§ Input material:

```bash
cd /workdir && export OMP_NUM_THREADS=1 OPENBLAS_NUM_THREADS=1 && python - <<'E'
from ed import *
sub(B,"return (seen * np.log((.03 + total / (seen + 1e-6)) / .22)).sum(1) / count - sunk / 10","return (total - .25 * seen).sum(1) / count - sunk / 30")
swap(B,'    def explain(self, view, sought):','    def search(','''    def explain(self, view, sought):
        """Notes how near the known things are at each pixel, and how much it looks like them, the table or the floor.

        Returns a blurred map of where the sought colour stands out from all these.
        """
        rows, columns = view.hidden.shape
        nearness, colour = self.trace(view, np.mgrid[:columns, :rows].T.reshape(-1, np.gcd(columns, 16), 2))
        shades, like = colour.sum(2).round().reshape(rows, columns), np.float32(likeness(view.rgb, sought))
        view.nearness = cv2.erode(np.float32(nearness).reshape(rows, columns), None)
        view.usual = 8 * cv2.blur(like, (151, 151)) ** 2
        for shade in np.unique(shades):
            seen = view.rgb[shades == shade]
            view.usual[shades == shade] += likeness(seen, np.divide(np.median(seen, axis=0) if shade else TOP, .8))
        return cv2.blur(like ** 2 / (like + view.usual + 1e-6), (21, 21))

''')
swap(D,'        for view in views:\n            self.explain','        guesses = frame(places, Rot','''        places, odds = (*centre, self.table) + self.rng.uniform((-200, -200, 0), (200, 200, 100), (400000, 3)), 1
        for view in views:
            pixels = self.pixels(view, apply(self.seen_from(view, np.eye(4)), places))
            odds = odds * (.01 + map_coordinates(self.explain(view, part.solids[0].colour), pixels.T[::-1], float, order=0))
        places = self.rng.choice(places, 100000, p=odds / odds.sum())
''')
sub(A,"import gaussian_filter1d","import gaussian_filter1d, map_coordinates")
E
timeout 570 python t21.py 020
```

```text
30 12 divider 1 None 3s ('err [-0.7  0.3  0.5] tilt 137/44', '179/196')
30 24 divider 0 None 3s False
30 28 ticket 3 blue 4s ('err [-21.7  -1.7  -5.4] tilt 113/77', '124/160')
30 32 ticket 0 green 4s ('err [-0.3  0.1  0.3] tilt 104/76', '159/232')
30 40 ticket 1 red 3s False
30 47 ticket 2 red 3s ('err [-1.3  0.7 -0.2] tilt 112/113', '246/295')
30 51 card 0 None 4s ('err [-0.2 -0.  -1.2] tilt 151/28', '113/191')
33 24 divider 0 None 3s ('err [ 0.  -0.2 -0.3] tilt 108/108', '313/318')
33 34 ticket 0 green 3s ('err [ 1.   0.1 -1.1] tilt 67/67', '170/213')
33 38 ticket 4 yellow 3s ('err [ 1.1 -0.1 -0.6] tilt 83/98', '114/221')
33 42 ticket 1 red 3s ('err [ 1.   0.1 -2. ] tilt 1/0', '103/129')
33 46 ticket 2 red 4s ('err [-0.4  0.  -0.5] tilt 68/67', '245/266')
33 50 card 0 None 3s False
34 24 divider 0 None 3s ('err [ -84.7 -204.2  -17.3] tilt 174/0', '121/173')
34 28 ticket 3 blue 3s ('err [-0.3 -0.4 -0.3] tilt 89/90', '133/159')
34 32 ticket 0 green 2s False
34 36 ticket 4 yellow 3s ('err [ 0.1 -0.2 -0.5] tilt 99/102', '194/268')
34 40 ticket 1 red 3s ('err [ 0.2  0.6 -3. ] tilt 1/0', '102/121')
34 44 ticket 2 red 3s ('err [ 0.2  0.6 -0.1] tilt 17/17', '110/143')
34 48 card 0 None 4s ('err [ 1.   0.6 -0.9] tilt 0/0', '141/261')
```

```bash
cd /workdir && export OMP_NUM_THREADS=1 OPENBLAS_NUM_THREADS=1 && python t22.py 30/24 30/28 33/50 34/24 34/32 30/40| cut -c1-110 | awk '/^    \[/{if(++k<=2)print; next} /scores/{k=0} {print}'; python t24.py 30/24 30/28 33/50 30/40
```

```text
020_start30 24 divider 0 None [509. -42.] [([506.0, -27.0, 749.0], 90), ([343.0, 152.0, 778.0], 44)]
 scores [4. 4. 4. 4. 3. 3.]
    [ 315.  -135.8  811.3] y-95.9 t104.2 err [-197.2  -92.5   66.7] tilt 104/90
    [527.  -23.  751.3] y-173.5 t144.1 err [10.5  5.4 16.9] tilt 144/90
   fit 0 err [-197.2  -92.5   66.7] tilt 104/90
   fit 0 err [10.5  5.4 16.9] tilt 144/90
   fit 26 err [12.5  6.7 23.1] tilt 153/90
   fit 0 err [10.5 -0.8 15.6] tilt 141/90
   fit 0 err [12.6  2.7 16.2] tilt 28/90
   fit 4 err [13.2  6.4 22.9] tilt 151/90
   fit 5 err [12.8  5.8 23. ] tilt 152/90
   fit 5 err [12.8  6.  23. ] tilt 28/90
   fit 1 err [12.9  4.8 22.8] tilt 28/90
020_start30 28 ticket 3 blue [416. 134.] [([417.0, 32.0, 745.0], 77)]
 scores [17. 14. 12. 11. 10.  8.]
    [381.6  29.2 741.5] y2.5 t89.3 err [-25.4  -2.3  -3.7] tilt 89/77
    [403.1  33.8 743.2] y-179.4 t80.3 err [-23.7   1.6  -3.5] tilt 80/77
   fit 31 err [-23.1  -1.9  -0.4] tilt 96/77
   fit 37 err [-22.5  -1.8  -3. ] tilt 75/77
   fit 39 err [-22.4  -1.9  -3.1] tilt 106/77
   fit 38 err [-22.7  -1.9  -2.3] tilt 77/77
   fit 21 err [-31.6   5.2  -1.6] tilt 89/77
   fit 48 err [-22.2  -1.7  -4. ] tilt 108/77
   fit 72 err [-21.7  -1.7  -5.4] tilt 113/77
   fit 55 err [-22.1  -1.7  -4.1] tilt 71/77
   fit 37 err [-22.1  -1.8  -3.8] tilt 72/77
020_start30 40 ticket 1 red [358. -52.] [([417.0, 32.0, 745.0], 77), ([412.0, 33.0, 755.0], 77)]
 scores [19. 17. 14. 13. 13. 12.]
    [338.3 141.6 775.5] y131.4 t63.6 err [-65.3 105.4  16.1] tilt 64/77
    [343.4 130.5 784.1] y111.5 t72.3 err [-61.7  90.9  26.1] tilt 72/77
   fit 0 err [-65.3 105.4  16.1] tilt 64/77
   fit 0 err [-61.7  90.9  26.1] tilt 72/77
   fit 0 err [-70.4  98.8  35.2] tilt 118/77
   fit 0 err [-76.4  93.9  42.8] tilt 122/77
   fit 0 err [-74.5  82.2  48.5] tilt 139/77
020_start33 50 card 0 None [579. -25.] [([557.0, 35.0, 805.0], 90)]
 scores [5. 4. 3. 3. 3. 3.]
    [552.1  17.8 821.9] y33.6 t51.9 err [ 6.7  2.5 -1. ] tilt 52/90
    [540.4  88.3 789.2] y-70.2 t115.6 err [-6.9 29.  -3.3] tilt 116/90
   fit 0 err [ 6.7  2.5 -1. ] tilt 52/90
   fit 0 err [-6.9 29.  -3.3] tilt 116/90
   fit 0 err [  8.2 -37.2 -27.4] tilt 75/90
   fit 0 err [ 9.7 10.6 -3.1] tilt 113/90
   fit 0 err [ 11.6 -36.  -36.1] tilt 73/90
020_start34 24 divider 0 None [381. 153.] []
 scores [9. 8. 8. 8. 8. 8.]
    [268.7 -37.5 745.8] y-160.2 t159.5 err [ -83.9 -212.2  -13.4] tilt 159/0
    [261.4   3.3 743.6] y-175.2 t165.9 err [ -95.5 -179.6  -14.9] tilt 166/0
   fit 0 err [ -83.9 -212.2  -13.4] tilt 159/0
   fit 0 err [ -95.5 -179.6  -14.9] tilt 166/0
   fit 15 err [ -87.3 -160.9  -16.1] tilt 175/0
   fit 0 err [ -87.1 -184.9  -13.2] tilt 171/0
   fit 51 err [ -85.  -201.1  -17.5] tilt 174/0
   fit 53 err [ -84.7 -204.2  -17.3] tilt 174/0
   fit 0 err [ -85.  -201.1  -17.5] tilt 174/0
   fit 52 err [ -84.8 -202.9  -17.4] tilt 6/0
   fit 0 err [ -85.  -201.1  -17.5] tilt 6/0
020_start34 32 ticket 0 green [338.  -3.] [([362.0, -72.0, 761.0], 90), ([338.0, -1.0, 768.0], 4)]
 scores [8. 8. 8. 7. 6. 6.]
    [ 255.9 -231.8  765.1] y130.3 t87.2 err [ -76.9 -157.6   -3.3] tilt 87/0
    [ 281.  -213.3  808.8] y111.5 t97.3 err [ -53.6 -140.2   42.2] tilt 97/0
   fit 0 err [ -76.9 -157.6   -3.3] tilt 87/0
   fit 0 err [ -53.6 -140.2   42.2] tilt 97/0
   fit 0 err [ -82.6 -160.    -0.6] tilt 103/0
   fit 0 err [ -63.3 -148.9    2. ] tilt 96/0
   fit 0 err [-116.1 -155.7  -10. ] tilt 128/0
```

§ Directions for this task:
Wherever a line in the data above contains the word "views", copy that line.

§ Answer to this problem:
swap(D,'        for view in views:\n            self.explain','        guesses = frame(places, Rot','''        places, odds = (*centre, self.table) + self.rng.uniform((-200, -200, 0), (200, 200, 100), (400000, 3)), 1
        for view in views:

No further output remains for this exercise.